Tuesday, April 17, 2007

Ramblings about Violence

Juan Cole reminds us that the Virginia Tech massacre is a blip on the radar compared to the slaughter occurring every day of the week in Iraq.

They have two Virginia Tech-style attacks every single day. Virginia Tech will be gone from the headlines and the air waves by next week this time in the US, though the families of the victims will grieve for a lifetime. But next Tuesday I will come out here and report to you that 64 Iraqis have been killed in political violence. And those will mainly be the ones killed by bombs and mortars.

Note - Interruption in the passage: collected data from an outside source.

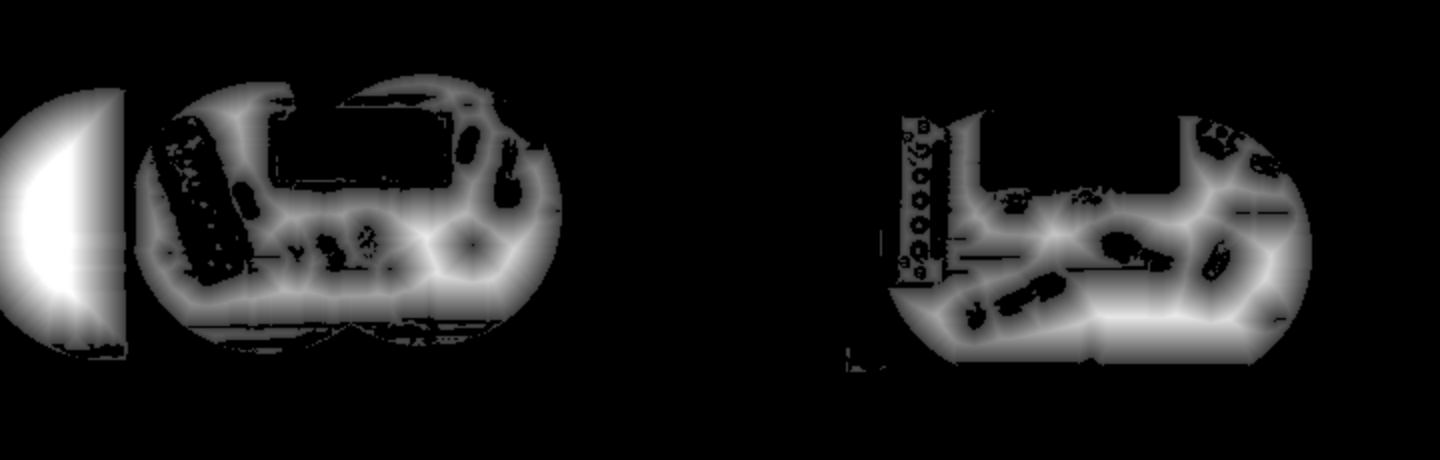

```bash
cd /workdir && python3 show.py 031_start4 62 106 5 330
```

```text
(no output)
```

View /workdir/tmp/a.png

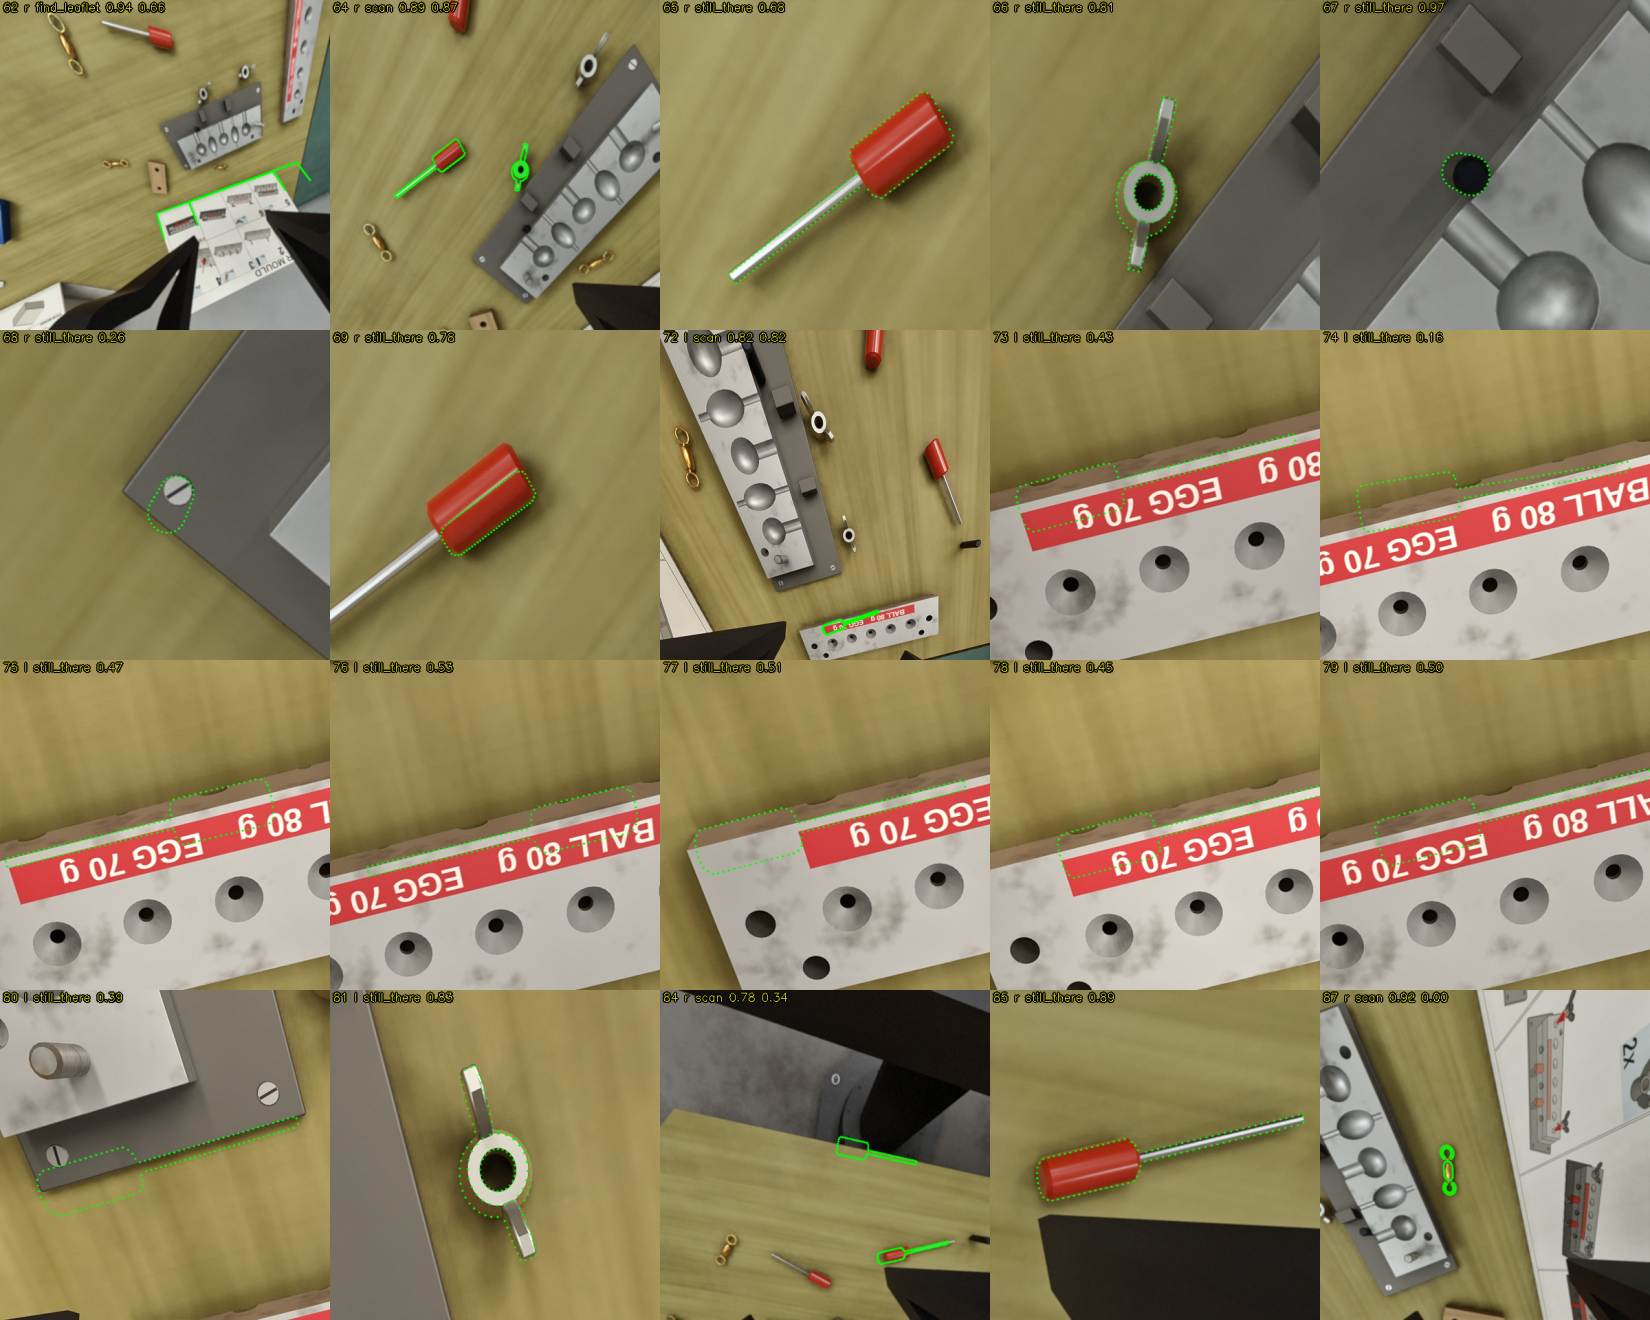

They are only 13% of the total; most Iraqis killed violently, perhaps 500 a day throughout the country if you count criminal and tribal violence, are just shot down. |Informed Comment|

IraqSlogger points out that the violence against Iraqi students and faculty is destroying the educational system within Iraq.

One tragedy is not better or worse than the other... these are all tragedies.

But no one has any idea how to stop the violence here or abroad. We cannot even agree on what causes the violence.

I rarely visit NRO but the Bellman pointed me there with some recent criticism of their wacked out views and I ran across an article by John O'Sullivan that discusses the lessons to be learned from this tragedy:

Lessons will undoubtedly be drawn from this so that we may avert such tragedies in future. Some will be technical — greater controls on guns. Some will be moral — attempts to make our culture less brutal and obsessed with violence. Some will be medical — seeking to discover and treat in advance the personality traits that are associated with these crimes.

Some of these are sensible ideas...Some are palliatives to make us feel better...Some are interesting but also sinister, such as the therapeutic notion of preventing and punishing crimes before they happen.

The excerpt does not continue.